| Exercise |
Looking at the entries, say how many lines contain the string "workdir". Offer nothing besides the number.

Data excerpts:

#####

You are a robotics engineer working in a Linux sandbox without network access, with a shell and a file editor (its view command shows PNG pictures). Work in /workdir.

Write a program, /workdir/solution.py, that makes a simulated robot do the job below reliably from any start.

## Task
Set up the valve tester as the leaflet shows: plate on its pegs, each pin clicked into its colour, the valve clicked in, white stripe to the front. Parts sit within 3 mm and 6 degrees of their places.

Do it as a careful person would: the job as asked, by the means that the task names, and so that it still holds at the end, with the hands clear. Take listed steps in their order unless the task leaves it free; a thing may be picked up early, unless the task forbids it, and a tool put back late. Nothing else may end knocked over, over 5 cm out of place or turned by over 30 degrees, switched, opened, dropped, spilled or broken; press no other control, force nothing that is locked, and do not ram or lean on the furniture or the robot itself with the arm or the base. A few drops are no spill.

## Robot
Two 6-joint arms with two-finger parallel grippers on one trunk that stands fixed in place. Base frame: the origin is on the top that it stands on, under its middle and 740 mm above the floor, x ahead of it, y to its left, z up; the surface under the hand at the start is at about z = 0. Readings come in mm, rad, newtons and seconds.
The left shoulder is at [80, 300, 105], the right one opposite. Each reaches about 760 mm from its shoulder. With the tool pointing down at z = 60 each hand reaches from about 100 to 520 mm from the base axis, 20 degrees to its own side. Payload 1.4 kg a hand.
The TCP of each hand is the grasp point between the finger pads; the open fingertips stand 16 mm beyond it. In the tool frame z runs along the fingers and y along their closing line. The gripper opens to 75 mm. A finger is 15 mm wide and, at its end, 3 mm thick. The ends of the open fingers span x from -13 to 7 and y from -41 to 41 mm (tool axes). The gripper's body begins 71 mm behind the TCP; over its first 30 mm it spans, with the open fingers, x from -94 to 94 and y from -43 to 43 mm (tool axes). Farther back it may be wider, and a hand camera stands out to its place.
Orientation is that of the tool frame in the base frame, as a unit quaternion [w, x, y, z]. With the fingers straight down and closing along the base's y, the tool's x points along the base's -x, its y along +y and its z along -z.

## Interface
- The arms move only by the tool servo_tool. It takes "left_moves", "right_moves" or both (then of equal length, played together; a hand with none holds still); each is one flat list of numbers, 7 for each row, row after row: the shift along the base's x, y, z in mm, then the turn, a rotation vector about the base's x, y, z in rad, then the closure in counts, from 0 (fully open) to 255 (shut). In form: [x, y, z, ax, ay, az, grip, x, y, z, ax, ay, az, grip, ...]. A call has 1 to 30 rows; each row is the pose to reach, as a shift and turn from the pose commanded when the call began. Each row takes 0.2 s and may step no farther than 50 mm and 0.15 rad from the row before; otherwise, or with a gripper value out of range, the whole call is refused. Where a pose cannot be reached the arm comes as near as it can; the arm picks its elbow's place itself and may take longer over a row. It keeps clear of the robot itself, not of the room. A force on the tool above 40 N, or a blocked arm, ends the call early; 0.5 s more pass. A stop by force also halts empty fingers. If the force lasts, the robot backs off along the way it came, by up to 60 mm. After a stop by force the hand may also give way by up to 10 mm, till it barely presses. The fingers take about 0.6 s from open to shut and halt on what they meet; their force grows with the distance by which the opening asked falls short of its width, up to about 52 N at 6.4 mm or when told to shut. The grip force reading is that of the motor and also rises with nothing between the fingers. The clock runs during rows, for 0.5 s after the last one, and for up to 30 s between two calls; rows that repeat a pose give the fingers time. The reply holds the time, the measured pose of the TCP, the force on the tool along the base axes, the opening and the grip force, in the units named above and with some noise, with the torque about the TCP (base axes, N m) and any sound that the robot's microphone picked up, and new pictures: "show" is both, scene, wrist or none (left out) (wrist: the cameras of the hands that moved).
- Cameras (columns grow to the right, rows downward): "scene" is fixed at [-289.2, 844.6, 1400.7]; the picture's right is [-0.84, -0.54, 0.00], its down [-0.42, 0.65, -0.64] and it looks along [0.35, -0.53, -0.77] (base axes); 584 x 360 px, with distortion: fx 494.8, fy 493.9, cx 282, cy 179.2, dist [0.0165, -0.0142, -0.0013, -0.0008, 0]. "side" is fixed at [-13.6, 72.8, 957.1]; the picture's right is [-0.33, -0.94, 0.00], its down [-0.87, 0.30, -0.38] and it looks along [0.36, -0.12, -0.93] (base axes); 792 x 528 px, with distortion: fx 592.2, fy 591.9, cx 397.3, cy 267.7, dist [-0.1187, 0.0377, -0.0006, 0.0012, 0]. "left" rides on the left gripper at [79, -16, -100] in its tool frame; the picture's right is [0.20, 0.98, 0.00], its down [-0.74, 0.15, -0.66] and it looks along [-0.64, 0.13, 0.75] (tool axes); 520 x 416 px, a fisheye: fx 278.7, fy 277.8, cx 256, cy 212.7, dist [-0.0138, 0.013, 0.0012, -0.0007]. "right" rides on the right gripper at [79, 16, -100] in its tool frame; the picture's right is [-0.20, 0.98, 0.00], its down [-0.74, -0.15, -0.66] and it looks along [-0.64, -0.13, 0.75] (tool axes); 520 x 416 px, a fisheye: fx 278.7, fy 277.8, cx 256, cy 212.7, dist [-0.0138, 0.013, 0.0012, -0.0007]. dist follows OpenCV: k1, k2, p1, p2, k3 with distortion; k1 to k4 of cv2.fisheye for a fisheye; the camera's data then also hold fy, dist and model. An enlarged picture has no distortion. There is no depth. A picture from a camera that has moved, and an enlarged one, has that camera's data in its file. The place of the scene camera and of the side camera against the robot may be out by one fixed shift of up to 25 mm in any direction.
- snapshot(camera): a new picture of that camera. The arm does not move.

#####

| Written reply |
2